UNITED STATES OF AMERICA, Plaintiff,
v.
ALFRED ELLIOTT, Defendant


Marvin E. Aspen, United States District Judge.


The opinion of the court was delivered by: ASPEN

MARVIN E. ASPEN, UNITED STATES DISTRICT JUDGE

 The defendant Alfred Elliott has moved to strike and dismiss certain parts of the indictment against him. For the reasons set forth below, that motion is denied.

 I. Background

 The seventy-count indictment charges that Elliott, a former partner in the law firm of Schiff, Hardin & Waite ("Schiff"), misused "confidential client information" for his personal benefit in nine separate transactions involving Schiff clients. According to the indictment, when Elliott would learn confidential information about the planned acquisition of a large block of stock, he used this "nonpublic information" and purchased stock in the target company, in the expectation that the price would rise when the planned acquisition became public. The stock purchases purportedly were made through the Chicago office of Charles Schwab & Co., which communicated the orders by wire to a central computer in San Francisco. The indictment charges that by purchasing these stocks, Elliott defrauded both Schiff, see Indictment Ct. 1, para. 2(a), and its clients, see id. para. 2(b), of property, namely, the confidential client information. Since the purchases were made by wire, the indictment charges Elliott with thirty-four counts of wire fraud, 18 U.S.C. § 1343 (1982), for each of the separate wire communications. In addition, because the fraud was in connection with the purchase of securities, the indictment charges Elliott with thirty-four counts of securities fraud, 15 U.S.C. §§ 78j(b), 78ff (1982 & Supp. IV 1986), for the same transactions. Count 69 of the indictment charges Elliott with a violation of the Racketeer Influenced and Corrupt Organizations Act ("RICO"), 18 U.S.C. §§ 1962(c), 1963(a) (1982 & Supp. IV 1986), and Count 70 charges Elliott with filing a false income tax return, 26 U.S.C. § 7206(1) (1982). The tax count is not at issue in this motion.

 II. Wire Fraud

 A. Was the Confidential Client Information "Property" in the Hands of Schiff?

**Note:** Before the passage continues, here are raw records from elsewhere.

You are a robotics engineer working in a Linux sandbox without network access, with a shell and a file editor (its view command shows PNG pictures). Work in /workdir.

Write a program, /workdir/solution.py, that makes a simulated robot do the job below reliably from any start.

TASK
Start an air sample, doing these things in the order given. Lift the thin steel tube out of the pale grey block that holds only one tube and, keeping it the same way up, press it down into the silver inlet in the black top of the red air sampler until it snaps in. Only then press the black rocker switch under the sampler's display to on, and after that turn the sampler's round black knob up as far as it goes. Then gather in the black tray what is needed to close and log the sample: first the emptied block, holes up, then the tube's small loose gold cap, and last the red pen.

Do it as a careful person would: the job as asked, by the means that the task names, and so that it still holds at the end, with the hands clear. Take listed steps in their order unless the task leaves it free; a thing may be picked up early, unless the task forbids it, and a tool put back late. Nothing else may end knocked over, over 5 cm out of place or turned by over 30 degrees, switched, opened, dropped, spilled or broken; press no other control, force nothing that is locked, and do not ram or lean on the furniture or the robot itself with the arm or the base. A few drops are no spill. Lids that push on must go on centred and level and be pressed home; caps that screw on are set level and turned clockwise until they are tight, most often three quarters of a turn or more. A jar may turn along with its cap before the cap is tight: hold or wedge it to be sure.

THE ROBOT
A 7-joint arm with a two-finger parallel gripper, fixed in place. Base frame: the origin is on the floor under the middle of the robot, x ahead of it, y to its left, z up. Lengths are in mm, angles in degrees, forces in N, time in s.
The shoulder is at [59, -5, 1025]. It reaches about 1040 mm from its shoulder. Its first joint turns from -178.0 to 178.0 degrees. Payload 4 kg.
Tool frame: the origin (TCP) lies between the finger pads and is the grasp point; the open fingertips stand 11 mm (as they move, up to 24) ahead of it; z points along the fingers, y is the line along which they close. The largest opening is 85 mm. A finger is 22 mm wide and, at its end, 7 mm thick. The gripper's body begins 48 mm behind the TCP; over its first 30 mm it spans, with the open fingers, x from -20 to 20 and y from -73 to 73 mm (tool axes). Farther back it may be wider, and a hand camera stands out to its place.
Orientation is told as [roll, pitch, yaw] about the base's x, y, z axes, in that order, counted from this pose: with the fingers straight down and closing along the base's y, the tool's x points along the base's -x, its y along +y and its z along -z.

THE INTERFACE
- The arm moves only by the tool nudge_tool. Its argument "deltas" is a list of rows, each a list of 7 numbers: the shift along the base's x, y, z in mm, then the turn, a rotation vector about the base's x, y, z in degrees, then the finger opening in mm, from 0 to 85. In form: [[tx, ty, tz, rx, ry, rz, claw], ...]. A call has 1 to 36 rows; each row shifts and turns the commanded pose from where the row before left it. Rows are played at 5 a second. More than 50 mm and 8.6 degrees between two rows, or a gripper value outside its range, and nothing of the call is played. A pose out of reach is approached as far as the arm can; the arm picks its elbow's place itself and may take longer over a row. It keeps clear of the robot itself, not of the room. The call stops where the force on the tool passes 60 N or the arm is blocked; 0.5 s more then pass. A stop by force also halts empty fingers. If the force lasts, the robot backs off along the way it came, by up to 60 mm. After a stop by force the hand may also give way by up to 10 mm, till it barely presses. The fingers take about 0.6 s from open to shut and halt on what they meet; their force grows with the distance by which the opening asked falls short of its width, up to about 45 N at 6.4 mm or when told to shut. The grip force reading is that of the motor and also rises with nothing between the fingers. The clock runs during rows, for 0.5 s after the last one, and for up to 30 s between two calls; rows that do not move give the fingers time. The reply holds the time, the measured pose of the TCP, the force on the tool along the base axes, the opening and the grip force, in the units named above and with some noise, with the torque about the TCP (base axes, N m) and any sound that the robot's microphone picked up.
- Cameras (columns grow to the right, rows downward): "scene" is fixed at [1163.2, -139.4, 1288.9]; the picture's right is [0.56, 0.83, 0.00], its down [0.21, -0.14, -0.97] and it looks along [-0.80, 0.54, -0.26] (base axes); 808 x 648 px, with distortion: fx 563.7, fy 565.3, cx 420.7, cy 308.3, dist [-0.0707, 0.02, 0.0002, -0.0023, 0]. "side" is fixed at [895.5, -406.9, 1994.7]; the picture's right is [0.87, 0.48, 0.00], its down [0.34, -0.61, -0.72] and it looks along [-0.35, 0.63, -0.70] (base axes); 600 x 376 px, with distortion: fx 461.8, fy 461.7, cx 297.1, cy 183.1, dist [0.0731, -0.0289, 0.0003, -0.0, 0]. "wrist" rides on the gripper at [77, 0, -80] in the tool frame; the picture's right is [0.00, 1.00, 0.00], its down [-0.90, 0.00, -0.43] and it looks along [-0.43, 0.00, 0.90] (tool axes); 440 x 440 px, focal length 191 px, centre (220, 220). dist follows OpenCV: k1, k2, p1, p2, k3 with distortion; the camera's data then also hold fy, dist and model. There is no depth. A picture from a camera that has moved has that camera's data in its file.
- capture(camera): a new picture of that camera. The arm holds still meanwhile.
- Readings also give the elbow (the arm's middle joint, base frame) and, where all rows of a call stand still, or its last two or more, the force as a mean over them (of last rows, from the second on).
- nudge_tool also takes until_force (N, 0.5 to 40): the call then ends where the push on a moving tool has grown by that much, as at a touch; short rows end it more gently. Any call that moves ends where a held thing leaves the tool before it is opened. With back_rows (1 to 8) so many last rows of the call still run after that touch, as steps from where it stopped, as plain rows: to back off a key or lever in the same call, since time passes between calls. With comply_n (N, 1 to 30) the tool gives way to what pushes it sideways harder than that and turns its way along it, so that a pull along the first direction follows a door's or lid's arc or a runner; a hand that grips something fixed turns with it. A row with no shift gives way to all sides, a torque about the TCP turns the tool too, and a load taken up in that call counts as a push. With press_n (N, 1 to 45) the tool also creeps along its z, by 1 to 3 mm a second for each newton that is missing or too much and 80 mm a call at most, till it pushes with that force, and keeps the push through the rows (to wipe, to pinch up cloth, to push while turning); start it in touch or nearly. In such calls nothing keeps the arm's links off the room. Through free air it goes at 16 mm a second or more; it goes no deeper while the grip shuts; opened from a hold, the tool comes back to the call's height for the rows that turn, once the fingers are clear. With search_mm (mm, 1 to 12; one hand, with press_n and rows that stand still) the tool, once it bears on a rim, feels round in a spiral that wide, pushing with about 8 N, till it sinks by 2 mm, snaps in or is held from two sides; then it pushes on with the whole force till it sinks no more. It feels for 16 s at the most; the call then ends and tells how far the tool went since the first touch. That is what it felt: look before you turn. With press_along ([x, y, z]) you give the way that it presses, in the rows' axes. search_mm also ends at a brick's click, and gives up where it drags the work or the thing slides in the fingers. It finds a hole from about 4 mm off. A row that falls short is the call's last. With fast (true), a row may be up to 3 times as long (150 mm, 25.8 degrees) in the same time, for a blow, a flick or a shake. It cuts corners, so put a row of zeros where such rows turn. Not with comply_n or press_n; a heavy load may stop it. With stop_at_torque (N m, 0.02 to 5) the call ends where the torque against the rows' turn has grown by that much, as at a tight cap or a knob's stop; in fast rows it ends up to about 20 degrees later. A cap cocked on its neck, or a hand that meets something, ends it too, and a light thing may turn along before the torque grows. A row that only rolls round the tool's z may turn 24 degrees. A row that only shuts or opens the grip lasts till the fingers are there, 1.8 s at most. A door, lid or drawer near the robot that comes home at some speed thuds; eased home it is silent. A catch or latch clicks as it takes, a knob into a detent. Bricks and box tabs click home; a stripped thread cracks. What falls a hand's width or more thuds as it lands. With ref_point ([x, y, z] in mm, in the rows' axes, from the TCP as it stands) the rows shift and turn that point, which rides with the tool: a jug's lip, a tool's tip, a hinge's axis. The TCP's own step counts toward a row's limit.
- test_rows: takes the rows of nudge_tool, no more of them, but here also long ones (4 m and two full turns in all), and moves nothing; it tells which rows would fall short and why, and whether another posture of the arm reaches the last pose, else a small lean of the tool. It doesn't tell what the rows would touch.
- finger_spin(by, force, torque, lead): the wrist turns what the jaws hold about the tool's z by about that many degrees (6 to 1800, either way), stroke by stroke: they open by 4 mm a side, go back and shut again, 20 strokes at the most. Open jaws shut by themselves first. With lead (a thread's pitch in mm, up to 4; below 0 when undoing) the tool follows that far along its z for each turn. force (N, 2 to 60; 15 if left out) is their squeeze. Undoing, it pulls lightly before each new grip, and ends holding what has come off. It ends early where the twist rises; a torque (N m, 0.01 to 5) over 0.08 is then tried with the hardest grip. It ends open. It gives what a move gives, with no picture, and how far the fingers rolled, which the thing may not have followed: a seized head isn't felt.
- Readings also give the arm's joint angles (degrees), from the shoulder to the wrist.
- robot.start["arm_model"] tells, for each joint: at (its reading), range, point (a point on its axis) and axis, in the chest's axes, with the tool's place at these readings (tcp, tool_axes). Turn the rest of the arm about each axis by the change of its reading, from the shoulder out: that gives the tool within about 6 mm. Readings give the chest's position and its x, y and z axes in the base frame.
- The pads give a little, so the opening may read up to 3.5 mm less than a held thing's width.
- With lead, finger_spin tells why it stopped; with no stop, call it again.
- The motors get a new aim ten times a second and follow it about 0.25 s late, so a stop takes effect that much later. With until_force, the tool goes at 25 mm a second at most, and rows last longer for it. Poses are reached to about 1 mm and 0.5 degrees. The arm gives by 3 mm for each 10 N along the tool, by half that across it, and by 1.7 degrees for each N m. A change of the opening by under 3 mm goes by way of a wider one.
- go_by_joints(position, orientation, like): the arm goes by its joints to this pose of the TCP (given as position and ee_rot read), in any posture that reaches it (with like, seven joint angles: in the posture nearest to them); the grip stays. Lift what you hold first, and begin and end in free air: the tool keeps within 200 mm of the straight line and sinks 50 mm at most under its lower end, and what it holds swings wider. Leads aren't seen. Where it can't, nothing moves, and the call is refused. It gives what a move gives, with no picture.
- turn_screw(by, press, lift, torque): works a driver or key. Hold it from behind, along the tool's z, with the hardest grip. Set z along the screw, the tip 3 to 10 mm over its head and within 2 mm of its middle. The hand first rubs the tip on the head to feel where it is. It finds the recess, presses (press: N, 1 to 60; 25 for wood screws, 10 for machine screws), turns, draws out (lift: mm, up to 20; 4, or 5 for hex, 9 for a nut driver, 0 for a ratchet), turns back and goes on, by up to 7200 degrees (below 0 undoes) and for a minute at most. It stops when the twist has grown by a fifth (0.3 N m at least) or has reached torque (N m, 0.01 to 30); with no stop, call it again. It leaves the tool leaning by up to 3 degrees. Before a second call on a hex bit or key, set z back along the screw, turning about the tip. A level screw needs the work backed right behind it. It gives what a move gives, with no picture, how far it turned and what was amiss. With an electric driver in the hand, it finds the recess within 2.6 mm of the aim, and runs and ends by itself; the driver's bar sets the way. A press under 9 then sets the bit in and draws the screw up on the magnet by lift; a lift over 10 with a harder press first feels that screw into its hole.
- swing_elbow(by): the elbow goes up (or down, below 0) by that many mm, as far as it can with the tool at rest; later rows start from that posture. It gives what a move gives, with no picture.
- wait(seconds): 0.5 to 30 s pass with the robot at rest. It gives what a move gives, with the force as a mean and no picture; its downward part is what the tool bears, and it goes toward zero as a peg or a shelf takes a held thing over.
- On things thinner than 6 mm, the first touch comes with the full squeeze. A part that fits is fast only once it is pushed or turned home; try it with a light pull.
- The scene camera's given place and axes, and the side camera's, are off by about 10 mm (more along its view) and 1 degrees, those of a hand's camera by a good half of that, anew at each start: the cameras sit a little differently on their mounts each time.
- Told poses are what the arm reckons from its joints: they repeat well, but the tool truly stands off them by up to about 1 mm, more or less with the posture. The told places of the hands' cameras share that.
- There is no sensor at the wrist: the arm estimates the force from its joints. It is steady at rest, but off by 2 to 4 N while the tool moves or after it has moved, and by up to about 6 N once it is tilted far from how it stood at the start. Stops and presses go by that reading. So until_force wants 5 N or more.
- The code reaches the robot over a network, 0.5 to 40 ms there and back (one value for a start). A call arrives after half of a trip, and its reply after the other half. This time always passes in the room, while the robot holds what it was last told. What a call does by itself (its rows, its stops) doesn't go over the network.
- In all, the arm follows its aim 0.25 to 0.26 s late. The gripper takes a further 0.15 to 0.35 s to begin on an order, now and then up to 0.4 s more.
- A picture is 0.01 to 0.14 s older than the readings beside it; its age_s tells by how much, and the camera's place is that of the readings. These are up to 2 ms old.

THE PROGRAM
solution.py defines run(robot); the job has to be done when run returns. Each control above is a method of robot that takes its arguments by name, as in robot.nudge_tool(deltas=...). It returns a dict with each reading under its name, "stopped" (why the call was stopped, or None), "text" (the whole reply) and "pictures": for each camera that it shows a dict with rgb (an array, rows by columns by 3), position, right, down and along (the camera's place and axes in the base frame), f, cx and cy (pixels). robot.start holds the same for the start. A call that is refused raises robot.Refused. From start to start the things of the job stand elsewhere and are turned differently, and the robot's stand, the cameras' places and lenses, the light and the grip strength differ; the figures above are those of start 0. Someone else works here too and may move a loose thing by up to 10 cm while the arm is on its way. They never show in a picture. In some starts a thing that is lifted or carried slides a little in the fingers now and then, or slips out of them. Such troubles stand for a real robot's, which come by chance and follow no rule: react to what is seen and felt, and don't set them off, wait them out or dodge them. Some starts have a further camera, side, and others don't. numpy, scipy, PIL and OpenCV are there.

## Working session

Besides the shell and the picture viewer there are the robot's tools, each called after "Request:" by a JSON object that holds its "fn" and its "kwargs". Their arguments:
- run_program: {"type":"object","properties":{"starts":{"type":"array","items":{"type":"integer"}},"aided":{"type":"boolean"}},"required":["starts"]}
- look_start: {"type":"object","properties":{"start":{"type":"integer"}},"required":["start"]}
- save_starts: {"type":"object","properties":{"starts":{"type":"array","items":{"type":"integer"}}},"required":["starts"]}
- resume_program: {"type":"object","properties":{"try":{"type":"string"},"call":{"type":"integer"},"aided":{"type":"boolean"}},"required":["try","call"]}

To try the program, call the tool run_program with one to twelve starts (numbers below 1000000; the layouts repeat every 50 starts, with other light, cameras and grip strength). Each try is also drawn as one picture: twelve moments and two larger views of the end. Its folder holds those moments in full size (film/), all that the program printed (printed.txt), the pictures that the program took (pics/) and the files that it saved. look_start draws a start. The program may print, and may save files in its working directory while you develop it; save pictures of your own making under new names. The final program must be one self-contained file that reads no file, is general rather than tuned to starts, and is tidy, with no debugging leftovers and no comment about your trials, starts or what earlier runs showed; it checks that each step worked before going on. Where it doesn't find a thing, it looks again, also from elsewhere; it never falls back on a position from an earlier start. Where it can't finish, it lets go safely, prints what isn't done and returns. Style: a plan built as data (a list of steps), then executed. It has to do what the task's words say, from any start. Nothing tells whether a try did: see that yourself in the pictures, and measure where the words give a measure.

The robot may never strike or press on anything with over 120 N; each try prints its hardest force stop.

 Paragraph 2(a) of Count 1, adopted by reference in every other count but number 70, alleges that Elliott defrauded Schiff "of property, namely, confidential information which defendant ALFRED ELLIOTT misappropriated and used for his own private benefit." Elliott contends that paragraph 2(a) is a non sequitur and will not support a charge under the wire fraud statute. His argument goes like this: (1) The wire fraud statute protects only property rights. See Carpenter v. United States, 484 U.S. 19, 108 S. Ct. 316, 98 L. Ed. 2d 275 (1987); McNally v. United States, 483 U.S. 350, 107 S. Ct. 2875, 97 L. Ed. 2d 292 (1987). (2) An essential ingredient of property is the ability to exploit it. (3) It is the government's theory that the Illinois Code of Professional Responsibility as well as Schiff's own policies prohibit a lawyer from using confidential client information for personal gain, without the client's consent. (4) Therefore, Schiff could not exploit the client confidences. (5) Therefore, Schiff had no property interest in the confidential client information. (6) Therefore, even if Elliott defrauded Schiff of confidential client information, he did not defraud them of property. (7) Therefore, paragraph 2(a) does not state a violation of the wire fraud statute.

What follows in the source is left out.